Os dispositivos legais que definem a vigência das patentes no Brasil são questionados em ação direta de inconstitucionalidade (ADI n°5529), impetrada pela Procuradoria-Geral da República (PGR), sob relatoria do ministro Dias Toffoli. Na ADI, a PGR argumenta que a norma estimula a demora excessiva na análise dos pedidos de concessão de patentes, tornando indeterminado o período da proteção patentária e violando os princípios constitucionais como o da segurança jurídica (art. 5º, caput, da Constituição da República), da livre concorrência (art. 170, IV, da Constituição) e defesa do consumidor (arts. 5º, XXXII, e 170, V, da Constituição).
O ministro Toffoli, em recente decisão liminar, suspendeu a aplicação da prorrogação de prazo às patentes em registros futuros e limitou a vigência para produtos farmacêuticos e materiais de saúde ao prazo máximo estipulado em Lei, mesmo que pendentes de análise, no contexto da crise sanitária em função da pandemia.

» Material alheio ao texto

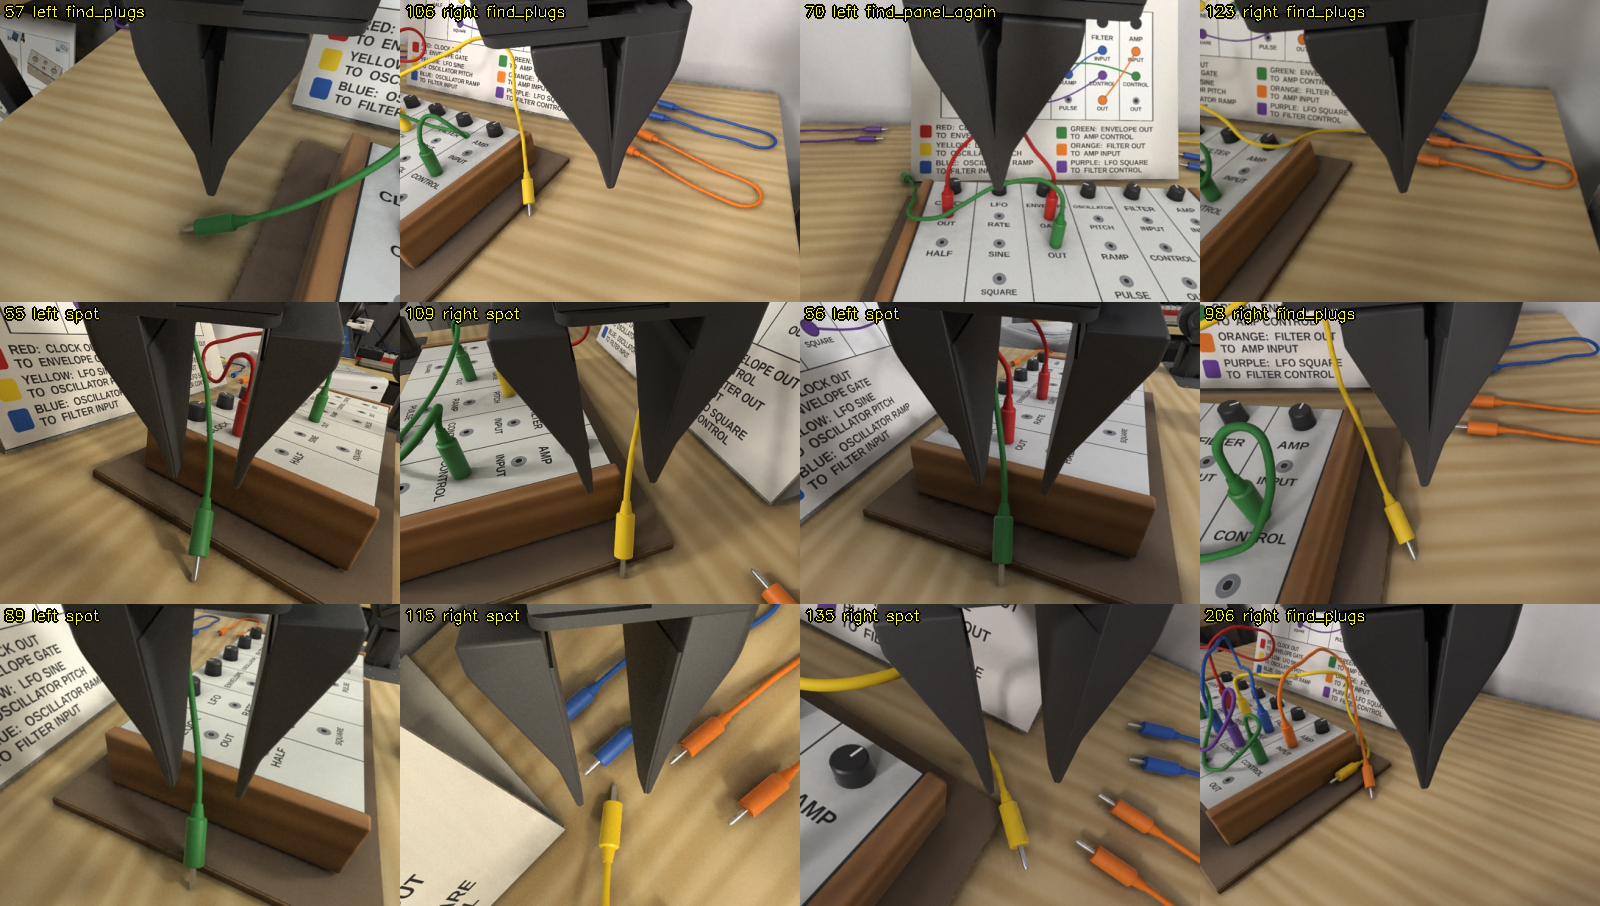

Agora, os ministros da Corte julgam se referendam a decisão do relator e se os dispositivos da Lei de Patente questionados afrontam postulados constitucionais.
Em sua sustentação, André Mendonça alertou para os impactos do reconhecimento de eventual inconstitucionalidade da norma em questão, lembrando que os reflexos da decisão vão muito além do setor farmacêutico e podem afetar de forma prejudicial diversos setores tecnológicos do País. “Para que tenhamos uma melhor dimensão da questão, no total, hoje existem cerca de oito mil pedidos de patentes aguardando definição há mais de dez anos no INPI; ou há mais de oito anos no caso de medidas de utilidade. Além dessas oito mil, quase 32 mil patentes vigentes com prazo estendido, ou seja, cerca de 40 mil patentes que seriam impactadas ou potencialmente impactadas por uma decisão de inconstitucionalidade com efeito ex tunc (retroativo)”, ponderou.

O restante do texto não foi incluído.